Last week, I wrote about taking consumer loan promissory notes and installment sales contracts in electronic format. See here. This week, I address the repercussions of such electronic contracts serving as collateral for lenders to consumer finance companies and installment sellers.

Let’s get started.

Electronic contracts constitute “chattel paper” under the Uniform Commercial Code (UCC); and, the UCC allows chattel paper to be collateral to secure the repayment of debt. So, just as finance companies and credit sellers often take a security interest in consumer goods to help secure repayment by their consumer/customers, the lenders to finance companies and credit sellers take a security interest in the notes and installment sales contracts to help secure repayment of loans to their borrower—the consumer finance company or credit seller.

Now comes the fun part.

When the chattel paper (the promissory note or installment sales contract) is tangible, it is easy enough for the lender to either take physical possession of the paper contract, or otherwise place a restrictive statement on the paper contract indicating the security interest of the lender in the chattel paper. But, what about when there is no tangible paper—when the transaction creating the chattel paper is in electronic format?

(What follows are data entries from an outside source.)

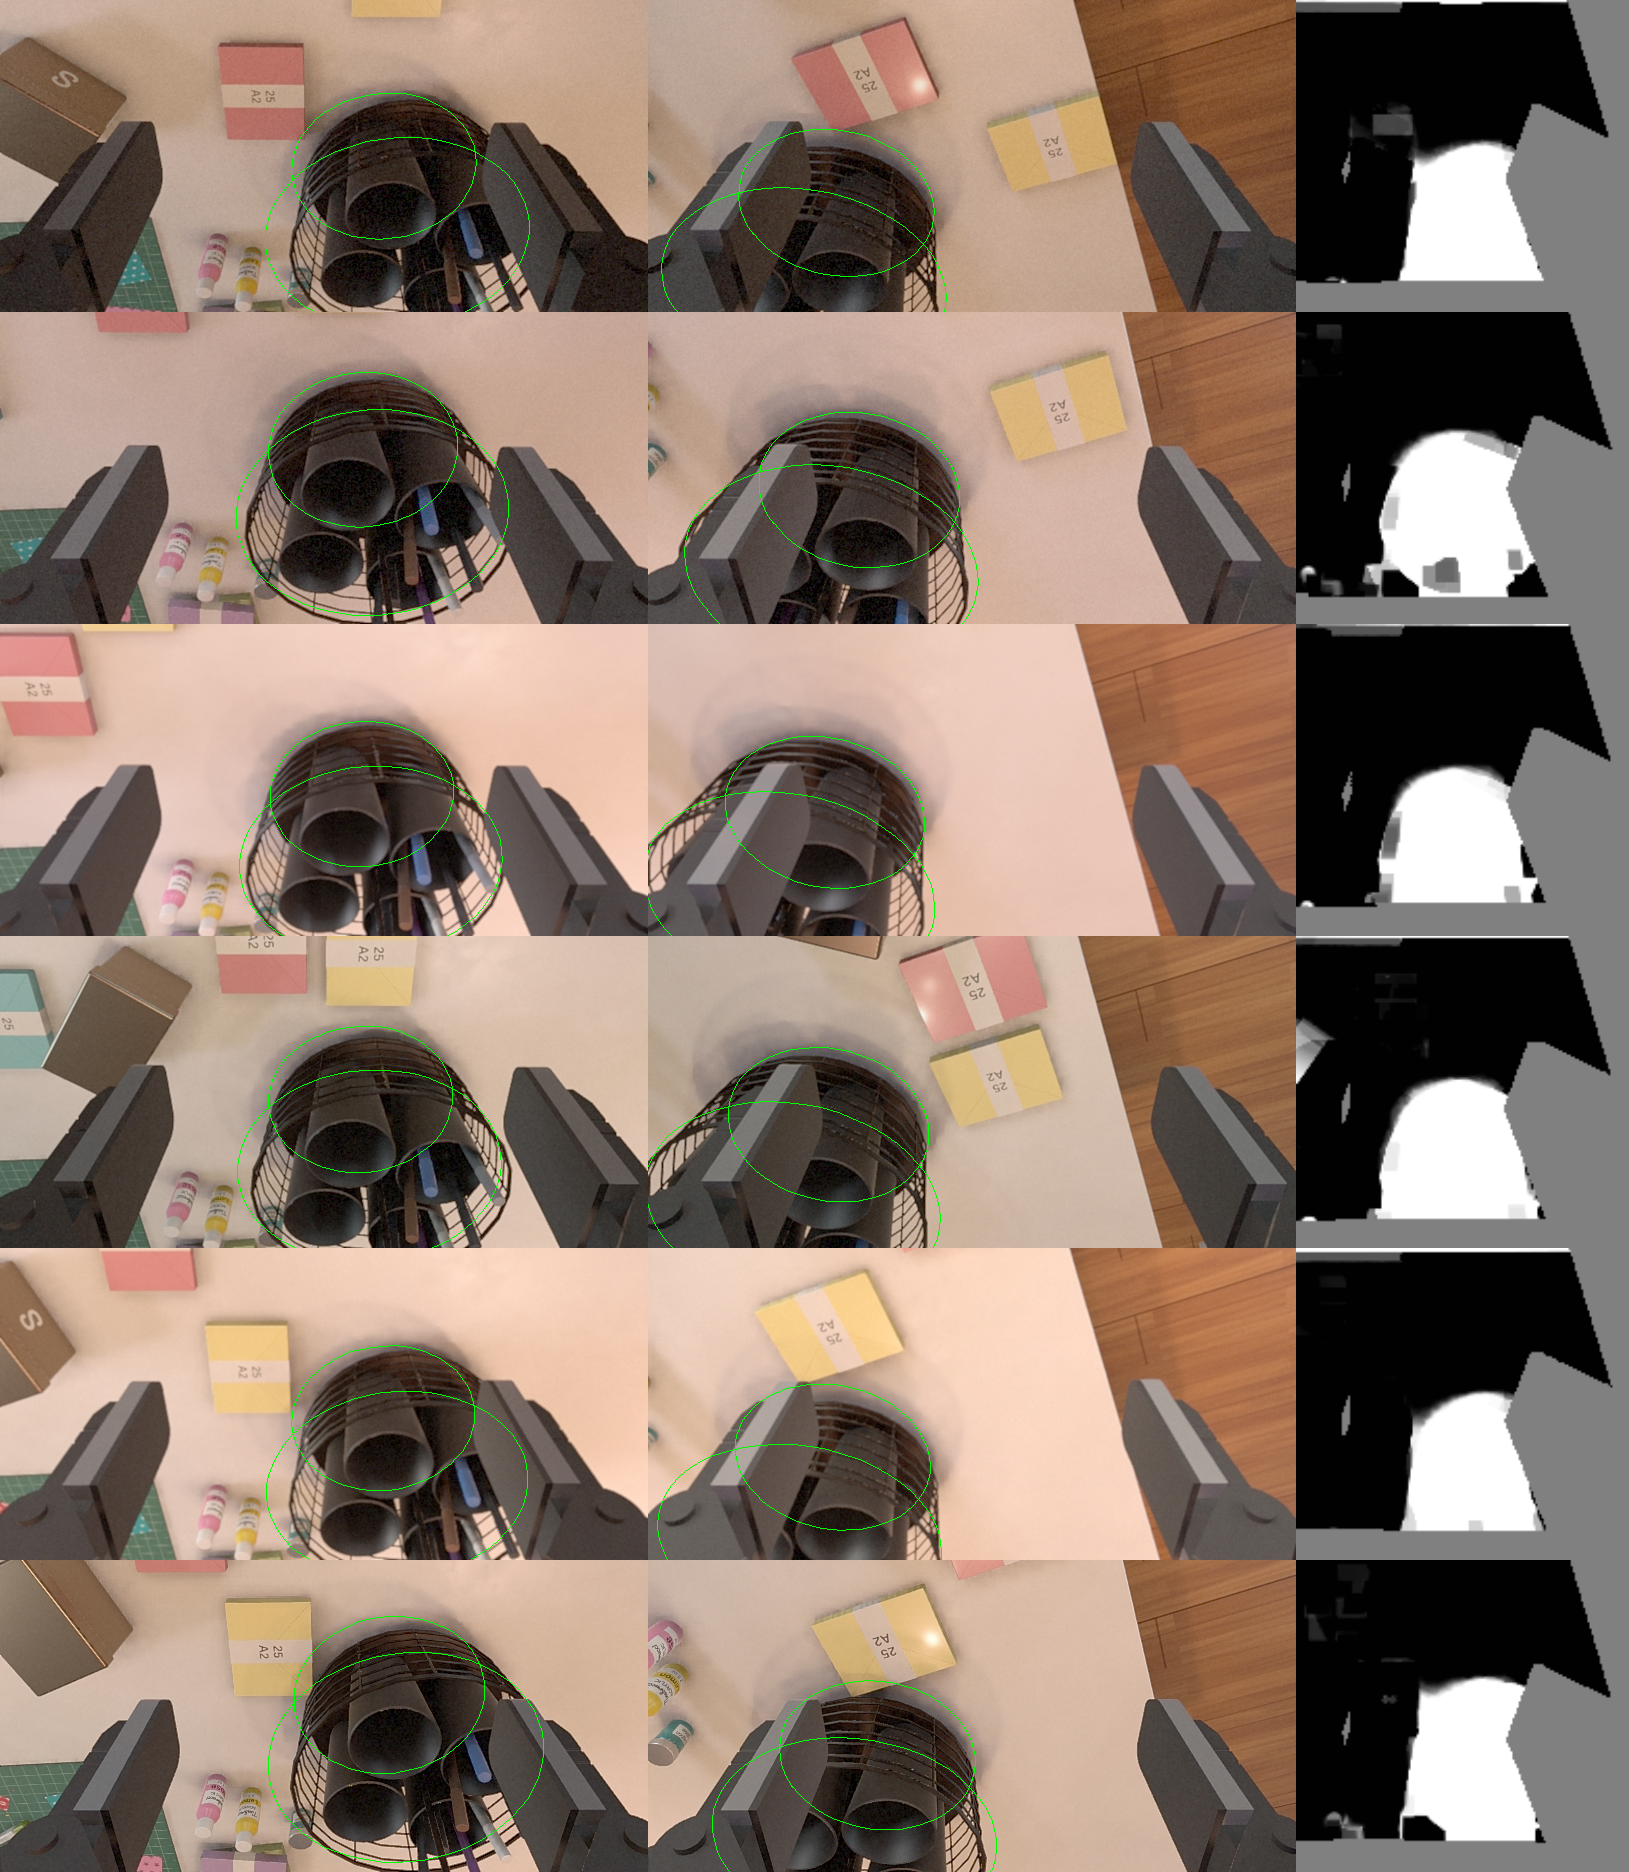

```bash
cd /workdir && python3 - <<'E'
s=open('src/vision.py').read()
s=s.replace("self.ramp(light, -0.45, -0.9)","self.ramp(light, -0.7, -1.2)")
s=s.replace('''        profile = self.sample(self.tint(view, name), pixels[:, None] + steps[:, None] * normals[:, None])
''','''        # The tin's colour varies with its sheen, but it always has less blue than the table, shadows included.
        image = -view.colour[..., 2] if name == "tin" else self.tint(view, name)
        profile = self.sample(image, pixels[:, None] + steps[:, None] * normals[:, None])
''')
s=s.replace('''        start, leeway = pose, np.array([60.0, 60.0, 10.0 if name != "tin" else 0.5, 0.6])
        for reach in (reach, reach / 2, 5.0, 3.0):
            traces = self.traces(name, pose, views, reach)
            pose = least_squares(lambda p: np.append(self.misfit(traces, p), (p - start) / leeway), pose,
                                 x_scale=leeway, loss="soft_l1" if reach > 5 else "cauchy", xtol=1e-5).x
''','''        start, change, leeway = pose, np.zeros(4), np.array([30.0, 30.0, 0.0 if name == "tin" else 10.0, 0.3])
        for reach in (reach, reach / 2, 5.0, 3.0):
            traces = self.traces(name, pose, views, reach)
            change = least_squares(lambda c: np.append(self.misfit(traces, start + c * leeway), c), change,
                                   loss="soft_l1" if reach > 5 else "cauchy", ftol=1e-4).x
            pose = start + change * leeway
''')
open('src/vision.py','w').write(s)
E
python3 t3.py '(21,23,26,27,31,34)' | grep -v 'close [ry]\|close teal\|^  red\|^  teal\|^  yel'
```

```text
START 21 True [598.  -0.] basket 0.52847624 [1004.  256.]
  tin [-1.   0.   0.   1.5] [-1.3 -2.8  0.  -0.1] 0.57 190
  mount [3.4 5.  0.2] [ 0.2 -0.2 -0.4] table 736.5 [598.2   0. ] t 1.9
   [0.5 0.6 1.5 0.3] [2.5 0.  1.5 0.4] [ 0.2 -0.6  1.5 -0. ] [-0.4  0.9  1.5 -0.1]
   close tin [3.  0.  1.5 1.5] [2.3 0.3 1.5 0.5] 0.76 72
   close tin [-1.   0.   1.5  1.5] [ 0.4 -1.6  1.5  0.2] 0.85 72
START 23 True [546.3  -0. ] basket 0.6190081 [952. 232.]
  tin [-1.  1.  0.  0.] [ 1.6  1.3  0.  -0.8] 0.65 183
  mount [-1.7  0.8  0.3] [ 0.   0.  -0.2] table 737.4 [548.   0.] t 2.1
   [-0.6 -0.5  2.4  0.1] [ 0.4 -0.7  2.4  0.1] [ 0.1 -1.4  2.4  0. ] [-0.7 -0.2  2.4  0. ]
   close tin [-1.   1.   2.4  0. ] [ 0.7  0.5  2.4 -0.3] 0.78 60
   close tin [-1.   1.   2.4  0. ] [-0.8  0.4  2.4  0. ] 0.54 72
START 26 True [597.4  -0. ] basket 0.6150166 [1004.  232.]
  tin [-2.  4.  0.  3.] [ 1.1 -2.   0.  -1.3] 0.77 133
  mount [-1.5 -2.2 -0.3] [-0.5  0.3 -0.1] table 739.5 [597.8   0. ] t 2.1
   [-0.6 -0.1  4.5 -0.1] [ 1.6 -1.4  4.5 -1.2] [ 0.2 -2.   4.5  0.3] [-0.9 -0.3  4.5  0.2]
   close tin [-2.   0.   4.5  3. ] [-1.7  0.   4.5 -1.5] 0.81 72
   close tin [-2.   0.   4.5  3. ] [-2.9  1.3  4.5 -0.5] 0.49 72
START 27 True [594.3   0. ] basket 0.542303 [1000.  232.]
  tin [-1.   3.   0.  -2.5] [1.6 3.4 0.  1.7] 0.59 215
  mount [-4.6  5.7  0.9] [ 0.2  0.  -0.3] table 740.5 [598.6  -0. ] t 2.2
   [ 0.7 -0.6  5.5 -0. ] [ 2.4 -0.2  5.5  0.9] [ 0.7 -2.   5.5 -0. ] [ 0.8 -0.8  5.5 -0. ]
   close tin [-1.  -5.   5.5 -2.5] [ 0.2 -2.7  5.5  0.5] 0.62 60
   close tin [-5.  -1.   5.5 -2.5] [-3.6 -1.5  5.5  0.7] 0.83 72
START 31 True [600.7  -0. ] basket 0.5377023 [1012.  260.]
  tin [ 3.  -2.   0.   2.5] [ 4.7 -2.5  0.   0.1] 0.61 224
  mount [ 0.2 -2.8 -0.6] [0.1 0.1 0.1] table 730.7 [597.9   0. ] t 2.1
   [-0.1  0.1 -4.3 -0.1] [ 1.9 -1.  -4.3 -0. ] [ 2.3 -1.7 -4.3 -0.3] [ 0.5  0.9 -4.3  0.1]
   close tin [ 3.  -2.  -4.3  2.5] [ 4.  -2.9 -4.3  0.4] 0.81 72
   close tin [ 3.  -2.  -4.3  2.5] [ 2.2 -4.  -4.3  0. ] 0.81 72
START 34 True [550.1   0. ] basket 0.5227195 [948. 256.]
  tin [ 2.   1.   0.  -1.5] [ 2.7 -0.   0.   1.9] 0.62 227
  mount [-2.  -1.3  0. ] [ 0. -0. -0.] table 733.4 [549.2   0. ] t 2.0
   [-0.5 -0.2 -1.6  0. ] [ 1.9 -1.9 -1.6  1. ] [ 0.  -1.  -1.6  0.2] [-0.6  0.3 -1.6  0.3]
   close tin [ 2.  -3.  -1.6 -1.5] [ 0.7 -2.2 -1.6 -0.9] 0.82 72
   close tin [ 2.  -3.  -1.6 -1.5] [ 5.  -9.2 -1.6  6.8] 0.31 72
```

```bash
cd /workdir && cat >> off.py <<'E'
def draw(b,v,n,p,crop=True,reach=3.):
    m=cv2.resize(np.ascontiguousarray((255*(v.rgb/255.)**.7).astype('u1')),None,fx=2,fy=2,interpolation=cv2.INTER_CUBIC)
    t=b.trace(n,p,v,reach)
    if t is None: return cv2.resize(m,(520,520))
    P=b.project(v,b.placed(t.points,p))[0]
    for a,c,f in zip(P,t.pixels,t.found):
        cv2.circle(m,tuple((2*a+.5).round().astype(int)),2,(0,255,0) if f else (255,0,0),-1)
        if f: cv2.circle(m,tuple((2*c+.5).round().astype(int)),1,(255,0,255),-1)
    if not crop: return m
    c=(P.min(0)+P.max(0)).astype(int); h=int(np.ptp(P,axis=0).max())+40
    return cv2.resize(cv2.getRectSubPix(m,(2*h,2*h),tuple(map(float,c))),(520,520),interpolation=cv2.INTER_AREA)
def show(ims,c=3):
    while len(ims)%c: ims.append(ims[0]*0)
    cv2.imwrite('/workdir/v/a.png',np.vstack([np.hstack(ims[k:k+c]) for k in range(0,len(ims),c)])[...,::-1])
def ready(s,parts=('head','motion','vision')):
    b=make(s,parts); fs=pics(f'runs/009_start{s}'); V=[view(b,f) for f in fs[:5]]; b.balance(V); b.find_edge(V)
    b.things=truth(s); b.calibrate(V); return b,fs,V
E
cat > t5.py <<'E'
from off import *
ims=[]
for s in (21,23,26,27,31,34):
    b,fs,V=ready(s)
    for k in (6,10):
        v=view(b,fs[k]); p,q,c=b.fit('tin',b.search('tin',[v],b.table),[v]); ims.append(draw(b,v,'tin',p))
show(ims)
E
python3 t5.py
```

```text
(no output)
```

In this scenario the concept of “perfection by control” comes into the picture. Under the UCC, “control” of the chattel paper is required to establish perfection of the security interest for the purposes of Article 9 of the UCC. I discussed “perfection” in a blog here.

Accordingly, the lender to the creditor wants to perfect its interest in the chattel paper; and it accomplishes the same in the electronic format, by having the finance company or credit seller enter into a control agreement with a company that agrees to “control” or hold the electronic collateral in a custodianship or bailment relationship. This relationship is established by a control agreement. That agreement allows the flexibility that the creditor needs to deal with its customers, while at the same time completing the perfection of its lender’s security interest in the electronic contracts that serve as collateral.

Interestingly, the control agreement for electronic contracts often refers to the custodian as an “electronic vault provider,” and the holding of the electronic contracts as being placed in an “electronic vault.”